/ / Ureter - structuur en functie van het urinestelsel

Ureter - structuur en functies van het urinewegen

De ureter is een dun kanaal dat de nier verbindt ende blaas, die urine van de nier naar de blaas vervoert. De structuur en functie van de urineleiders zorgen voor de normale werking van het urinestelsel. Elke nier heeft zijn eigen urineleider, die het nierbekken verlaat en de blaas binnengaat. De lengte van elke urineleider is ongeveer 30 cm, de diameter varieert van 4 tot 7 mm. De grootte van de ureter is van groot belang bij urolithiasis. Stenen groter dan 4 mm kunnen niet vrij met de urinestroom naar de blaas gaan en leiden tot de ontwikkeling van nierkoliek.

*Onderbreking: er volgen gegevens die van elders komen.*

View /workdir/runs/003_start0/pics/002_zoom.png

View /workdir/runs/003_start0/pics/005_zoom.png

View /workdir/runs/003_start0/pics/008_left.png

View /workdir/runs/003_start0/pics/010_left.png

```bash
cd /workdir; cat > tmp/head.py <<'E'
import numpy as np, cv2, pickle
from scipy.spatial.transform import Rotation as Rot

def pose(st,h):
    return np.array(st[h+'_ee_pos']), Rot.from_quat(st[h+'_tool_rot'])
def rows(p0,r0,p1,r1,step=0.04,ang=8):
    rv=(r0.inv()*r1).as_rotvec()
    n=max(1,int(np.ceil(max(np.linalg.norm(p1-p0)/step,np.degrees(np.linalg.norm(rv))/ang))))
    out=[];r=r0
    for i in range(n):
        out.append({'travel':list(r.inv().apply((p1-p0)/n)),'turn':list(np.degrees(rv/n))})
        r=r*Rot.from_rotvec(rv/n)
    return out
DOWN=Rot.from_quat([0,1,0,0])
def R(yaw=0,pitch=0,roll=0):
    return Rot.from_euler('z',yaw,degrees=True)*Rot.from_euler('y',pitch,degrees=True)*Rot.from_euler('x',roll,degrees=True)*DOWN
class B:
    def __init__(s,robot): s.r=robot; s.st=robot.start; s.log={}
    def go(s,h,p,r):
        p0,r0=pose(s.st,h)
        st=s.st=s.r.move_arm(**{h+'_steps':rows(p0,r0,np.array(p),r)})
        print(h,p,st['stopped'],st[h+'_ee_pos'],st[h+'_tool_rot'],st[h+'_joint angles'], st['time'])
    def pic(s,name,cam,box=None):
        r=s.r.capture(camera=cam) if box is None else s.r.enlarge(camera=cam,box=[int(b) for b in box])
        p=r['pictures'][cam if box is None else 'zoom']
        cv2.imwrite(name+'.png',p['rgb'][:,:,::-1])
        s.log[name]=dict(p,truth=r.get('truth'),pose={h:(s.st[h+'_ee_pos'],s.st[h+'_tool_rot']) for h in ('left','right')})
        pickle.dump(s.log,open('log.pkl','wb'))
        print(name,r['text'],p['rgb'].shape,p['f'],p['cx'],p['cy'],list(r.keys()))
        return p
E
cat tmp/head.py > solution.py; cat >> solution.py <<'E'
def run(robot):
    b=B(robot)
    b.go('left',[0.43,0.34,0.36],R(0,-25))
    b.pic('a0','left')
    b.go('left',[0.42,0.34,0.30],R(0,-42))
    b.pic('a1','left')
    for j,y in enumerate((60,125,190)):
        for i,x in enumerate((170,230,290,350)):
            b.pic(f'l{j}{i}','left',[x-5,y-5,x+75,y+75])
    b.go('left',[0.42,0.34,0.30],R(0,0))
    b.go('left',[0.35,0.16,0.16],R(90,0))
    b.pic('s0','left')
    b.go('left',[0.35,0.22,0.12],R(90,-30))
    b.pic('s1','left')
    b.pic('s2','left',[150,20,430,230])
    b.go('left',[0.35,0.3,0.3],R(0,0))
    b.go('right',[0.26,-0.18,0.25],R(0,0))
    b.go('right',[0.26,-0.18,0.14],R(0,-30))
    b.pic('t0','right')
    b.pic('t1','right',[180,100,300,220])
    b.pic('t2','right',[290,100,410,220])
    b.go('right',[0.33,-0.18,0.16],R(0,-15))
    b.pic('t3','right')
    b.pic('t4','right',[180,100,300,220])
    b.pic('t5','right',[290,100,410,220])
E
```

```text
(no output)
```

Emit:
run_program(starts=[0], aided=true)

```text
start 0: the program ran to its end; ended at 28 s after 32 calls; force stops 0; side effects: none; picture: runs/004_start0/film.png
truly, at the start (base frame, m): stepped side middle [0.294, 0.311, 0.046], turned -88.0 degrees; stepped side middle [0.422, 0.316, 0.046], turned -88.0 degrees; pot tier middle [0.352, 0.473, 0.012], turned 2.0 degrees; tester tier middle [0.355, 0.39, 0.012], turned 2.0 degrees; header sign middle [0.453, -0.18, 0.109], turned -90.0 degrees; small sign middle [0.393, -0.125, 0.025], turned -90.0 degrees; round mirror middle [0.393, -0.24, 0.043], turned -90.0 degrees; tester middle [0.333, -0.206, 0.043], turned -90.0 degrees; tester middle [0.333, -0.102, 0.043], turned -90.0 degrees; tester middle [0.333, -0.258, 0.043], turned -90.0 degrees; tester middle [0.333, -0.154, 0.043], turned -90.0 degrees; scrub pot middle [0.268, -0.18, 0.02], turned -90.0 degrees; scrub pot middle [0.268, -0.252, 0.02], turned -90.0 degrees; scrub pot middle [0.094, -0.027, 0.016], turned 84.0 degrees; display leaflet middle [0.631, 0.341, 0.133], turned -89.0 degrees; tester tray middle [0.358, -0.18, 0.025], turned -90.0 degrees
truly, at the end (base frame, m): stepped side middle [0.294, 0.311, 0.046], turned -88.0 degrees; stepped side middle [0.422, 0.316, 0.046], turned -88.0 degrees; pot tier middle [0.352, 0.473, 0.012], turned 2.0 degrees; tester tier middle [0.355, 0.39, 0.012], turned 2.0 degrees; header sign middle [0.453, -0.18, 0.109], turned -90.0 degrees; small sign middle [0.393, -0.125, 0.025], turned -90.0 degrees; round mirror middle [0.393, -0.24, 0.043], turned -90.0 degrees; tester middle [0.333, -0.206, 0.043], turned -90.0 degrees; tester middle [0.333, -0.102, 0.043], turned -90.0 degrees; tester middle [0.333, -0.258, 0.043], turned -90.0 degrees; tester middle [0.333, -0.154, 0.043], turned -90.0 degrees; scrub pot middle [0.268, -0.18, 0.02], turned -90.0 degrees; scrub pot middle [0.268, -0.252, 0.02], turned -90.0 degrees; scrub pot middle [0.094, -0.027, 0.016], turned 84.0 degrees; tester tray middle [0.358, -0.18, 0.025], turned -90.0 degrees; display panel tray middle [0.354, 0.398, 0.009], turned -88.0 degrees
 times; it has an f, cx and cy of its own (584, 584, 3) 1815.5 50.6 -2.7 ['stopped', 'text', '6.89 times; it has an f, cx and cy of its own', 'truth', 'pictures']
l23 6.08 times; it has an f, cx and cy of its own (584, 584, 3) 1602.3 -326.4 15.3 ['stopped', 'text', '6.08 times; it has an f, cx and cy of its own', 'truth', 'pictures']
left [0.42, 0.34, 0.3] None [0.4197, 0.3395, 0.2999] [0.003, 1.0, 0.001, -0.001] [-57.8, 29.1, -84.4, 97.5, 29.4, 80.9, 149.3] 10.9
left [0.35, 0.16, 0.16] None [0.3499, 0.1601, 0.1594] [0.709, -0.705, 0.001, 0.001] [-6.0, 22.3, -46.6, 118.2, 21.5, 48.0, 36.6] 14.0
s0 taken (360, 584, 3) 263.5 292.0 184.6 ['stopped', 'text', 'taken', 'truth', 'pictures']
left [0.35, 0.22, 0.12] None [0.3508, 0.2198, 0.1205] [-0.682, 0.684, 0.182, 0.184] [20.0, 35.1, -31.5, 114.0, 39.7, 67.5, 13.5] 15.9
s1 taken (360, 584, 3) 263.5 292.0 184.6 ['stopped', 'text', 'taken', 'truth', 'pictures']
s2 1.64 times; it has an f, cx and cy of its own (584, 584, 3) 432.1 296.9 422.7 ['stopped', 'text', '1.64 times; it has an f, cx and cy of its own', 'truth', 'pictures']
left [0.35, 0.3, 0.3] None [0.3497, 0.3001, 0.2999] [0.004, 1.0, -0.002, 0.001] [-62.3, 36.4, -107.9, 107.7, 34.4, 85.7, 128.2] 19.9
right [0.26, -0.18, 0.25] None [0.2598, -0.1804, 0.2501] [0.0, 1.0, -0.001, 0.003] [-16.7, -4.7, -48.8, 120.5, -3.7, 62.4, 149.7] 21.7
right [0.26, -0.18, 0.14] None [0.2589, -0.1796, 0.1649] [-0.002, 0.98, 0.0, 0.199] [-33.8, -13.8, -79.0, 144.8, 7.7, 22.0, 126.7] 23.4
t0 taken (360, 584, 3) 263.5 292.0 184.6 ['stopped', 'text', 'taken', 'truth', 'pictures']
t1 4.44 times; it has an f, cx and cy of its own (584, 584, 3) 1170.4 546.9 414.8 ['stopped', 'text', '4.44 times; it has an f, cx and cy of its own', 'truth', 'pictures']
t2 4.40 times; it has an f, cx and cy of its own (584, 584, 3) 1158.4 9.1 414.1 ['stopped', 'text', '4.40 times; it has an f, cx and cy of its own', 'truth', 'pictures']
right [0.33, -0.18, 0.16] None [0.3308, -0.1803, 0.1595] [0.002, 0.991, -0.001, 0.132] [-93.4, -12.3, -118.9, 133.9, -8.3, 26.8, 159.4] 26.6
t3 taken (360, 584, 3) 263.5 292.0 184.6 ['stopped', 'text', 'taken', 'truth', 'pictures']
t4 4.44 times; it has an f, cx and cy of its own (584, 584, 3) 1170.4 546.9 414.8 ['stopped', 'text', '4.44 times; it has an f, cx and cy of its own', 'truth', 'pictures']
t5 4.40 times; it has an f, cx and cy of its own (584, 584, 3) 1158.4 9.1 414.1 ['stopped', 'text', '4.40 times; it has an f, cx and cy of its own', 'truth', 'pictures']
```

Ureter: de structuur van de buik- en bekkendelen

Vanuit het nierbekken gaat de urineleider in de richtingnaar beneden en in het midden en het kleine bekken, waar het de blaas binnengaat en de wand in een schuine richting doorboort. In elke ureter worden de buik- en bekkendelen onderscheiden. Het abdominale deel van de ureter bevindt zich voor de psoas major. Voor de rechter ureter bevindt zich het dalende deel van de twaalfvingerige darm, de bloedvaten en de basis van het mesenterium van de dunne darm. Vooraan links bevindt zich de duodenum-jejunale buiging, de vaatbundel en de basis van het mesenterium van de sigmoïde colon.

In het bekkengebied passeren de urineleiders vooraaniliacale slagaders en aders. De diameter van de urineleider is in dit deel versmald. Bij mannen passeert het voor de zaadleider en onder de bovenste pool van het zaadblaasje stroomt het in de blaas. In het bekkengedeelte zijn de urineleiders bij vrouwen omgeven door andere organen: de urineleider loopt langs de rand van de eierstok en de baarmoederhals, komt de blaas binnen aan de zijkant van de vagina.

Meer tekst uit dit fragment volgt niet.